La filosofia moderna non si apre forse con l’età dei Lumi, con l’Aufklarung kantiana, che hanno spazzato via la prigionia delle menti e dei corpi, le superstizioni e l’oppressione, insomma tutti quei mostri del passato che, per il Goya dei Caprichos, sarebbero generati dal sueño della Razòn? (in spagnolo, come nel latino somnium, la parola significa sia ‘sonno’ che ‘sogno’). Gufi occhiuti, pipistrelli, demoni grotteschi verrebbero viceversa fatti fuori da un solo raggio di quella formidabile luce che tutti fa risvegliare...
Del resto anche nel più celebre dei miti di Platone lo ‘scopo del gioco’ è uscire dalla Caverna, emanciparsi da quella sorta di eterna avvolgente proiezione cinematografico-onirica nella quale i cavernicoli sono immersi. Tale risveglio è, per Platone, l’inizio del pensiero. Eppure, potrebbero già obiettare i lettori più o meno freschi di ricordi liceali (e magari i liceali stessi) non è proprio Platone quello che non riuscì a fare a meno dei mithoi, a dispetto della sua potentissima dialettica socratica, della sua ‘arma letale’ rivolta contro le credenze dei più?
I miti, dal canto loro, sembrano spesso seguire la logica del sogno, cioè ambientarsi in una realtà in cui tale logica è legge, in cui possiamo vedere un corpo umano diventare albero o animale, parlare cogli dèi ma anche essere da loro perseguitati, per ragioni al contempo cogenti e indecifrabili: un mondo insomma in cui i livelli della realtà, l’umano il divino il naturale, sono stranamente rimescolati.

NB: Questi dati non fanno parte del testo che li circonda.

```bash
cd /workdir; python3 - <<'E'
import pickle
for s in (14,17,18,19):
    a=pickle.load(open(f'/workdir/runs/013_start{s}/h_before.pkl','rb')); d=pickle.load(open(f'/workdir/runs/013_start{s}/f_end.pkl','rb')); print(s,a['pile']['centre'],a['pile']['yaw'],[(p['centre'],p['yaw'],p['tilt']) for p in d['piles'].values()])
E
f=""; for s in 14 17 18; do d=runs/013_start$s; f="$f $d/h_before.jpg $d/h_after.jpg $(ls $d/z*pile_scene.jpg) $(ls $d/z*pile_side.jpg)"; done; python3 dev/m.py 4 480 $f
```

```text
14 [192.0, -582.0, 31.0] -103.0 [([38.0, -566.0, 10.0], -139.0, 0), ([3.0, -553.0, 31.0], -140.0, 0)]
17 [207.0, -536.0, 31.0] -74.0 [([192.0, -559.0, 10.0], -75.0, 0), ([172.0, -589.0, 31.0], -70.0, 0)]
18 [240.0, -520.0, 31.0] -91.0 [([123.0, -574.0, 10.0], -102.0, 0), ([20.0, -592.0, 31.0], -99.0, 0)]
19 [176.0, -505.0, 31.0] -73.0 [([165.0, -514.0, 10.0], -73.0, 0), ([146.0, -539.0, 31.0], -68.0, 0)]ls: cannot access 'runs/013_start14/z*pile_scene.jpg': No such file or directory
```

Infine, se qualcuno si fosse fermato anche solo all’esergo del libro di Curi, cioè a quella frasetta iniziale posta degli scrittori un po’ come formula di scongiuro e insieme custode del senso complessivo del libro, avrebbe intuito che con la filosofia il sogno c’entra, eccome.
Si tratta in questo caso della famosa storia del saggio cinese Chuang-Tzu, che sognò di essere una farfalla, e al risveglio non sapeva più affermare con certezza di essere Chuang-Tzu che ha sognato di essere una farfalla, o una farfalla che sta sognando di essere Chuang-Tzu. La storiella, non a caso amatissima da Borges (il quale considerava però la filosofia come un sottogenere della letteratura fantastica) ci porta nel cuore di uno dei più importanti problemi filosofici di sempre. Siamo sicuri che il mondo che vediamo, in cui viviamo e agiamo, sia il mondo vero? A offrire la risposta più articolata a tale domanda fu naturalmente il citato Platone; ma in età a noi più prossime il razionalissimo Cartesio immaginò che un demonio maligno potesse organizzare il mondo fenomenico, quello che percepiamo, come una sorta di messa in scena fatta apposta per ingannarci. Da lì a Matrix, come si vede, il passo non è poi così lungo.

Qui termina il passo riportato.